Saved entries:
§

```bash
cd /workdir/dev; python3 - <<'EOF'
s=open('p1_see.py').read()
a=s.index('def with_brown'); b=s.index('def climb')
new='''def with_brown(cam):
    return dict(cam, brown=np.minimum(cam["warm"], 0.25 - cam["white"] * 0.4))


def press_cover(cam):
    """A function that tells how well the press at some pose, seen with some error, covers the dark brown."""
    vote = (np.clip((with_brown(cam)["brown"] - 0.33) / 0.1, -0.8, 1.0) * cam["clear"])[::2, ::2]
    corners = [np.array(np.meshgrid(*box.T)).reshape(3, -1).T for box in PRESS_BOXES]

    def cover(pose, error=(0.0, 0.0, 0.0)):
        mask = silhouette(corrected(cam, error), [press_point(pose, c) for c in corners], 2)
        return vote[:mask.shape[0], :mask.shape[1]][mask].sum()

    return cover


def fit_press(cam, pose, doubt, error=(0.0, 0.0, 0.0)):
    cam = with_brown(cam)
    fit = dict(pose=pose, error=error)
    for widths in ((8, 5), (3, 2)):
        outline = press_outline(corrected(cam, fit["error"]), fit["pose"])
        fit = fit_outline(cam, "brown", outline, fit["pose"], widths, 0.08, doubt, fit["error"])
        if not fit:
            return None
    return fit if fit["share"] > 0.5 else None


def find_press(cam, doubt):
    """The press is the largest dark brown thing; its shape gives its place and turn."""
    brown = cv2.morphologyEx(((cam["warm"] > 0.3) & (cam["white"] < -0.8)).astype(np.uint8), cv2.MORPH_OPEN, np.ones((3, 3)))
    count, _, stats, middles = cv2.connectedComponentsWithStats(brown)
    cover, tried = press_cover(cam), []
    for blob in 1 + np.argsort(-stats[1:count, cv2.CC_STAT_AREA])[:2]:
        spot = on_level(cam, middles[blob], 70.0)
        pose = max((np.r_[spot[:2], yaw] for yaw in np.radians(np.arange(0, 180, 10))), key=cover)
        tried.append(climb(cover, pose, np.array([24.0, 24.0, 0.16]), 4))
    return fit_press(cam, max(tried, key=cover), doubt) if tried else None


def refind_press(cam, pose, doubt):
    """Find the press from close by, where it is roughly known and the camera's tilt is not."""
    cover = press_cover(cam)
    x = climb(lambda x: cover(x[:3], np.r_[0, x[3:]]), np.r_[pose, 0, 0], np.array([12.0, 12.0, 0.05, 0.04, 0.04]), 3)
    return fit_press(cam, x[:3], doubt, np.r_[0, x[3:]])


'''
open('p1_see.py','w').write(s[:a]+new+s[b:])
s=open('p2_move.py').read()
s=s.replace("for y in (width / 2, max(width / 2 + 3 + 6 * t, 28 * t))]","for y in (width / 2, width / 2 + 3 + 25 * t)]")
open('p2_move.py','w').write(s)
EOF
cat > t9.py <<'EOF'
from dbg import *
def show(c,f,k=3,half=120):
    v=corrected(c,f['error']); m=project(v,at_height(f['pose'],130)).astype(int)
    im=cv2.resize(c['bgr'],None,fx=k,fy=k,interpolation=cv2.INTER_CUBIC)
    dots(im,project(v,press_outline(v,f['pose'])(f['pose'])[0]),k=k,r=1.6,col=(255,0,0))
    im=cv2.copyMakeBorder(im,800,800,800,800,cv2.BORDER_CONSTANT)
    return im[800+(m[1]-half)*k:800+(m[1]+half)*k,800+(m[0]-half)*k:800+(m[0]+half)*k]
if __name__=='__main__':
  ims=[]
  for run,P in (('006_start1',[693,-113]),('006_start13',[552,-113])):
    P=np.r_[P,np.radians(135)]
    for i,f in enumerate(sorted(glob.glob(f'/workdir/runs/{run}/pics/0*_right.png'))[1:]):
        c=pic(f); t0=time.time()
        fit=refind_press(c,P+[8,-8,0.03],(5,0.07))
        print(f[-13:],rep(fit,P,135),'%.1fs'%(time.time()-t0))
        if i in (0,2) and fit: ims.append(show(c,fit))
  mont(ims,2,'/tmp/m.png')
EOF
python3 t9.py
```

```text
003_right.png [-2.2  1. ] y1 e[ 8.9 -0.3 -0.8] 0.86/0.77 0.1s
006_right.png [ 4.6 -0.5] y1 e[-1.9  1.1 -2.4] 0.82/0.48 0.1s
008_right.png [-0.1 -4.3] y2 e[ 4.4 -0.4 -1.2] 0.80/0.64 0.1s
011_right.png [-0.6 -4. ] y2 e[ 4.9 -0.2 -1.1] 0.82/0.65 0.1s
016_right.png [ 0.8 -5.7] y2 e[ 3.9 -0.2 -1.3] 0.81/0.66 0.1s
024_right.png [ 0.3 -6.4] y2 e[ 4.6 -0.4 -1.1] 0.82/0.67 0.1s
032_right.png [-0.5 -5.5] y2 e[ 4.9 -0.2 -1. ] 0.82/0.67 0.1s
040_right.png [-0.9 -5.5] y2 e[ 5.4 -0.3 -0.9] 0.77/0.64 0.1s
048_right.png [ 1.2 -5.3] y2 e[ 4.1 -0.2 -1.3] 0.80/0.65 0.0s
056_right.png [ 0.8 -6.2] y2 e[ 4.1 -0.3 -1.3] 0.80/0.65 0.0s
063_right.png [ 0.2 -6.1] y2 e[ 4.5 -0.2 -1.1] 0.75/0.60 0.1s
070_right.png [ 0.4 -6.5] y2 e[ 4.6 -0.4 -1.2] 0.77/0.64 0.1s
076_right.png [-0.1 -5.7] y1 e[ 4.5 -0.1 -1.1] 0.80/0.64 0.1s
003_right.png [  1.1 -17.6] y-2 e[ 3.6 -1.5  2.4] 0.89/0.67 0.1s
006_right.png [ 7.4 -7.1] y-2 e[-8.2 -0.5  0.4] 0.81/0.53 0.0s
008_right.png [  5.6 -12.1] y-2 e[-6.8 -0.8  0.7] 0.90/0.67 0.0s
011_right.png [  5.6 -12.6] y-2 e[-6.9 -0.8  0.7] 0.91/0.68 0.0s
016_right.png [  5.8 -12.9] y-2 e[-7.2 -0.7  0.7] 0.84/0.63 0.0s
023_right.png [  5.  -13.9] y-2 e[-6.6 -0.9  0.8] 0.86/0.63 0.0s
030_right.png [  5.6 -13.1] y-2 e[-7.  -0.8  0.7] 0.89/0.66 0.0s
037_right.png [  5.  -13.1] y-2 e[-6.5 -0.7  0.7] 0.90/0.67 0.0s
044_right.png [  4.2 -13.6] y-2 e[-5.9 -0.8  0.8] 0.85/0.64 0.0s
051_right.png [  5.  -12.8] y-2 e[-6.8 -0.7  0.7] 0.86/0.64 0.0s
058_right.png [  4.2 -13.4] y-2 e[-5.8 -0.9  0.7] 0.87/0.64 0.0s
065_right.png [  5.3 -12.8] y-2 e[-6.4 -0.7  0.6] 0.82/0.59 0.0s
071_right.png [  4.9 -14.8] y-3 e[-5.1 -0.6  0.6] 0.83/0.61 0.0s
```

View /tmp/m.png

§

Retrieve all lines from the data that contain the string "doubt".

def fit_press(cam, pose, doubt, error=(0.0, 0.0, 0.0)):
        fit = fit_outline(cam, "brown", outline, fit["pose"], widths, 0.08, doubt, fit["error"])
def find_press(cam, doubt):
    return fit_press(cam, max(tried, key=cover), doubt) if tried else None
def refind_press(cam, pose, doubt):
    return fit_press(cam, x[:3], doubt, np.r_[0, x[3:]])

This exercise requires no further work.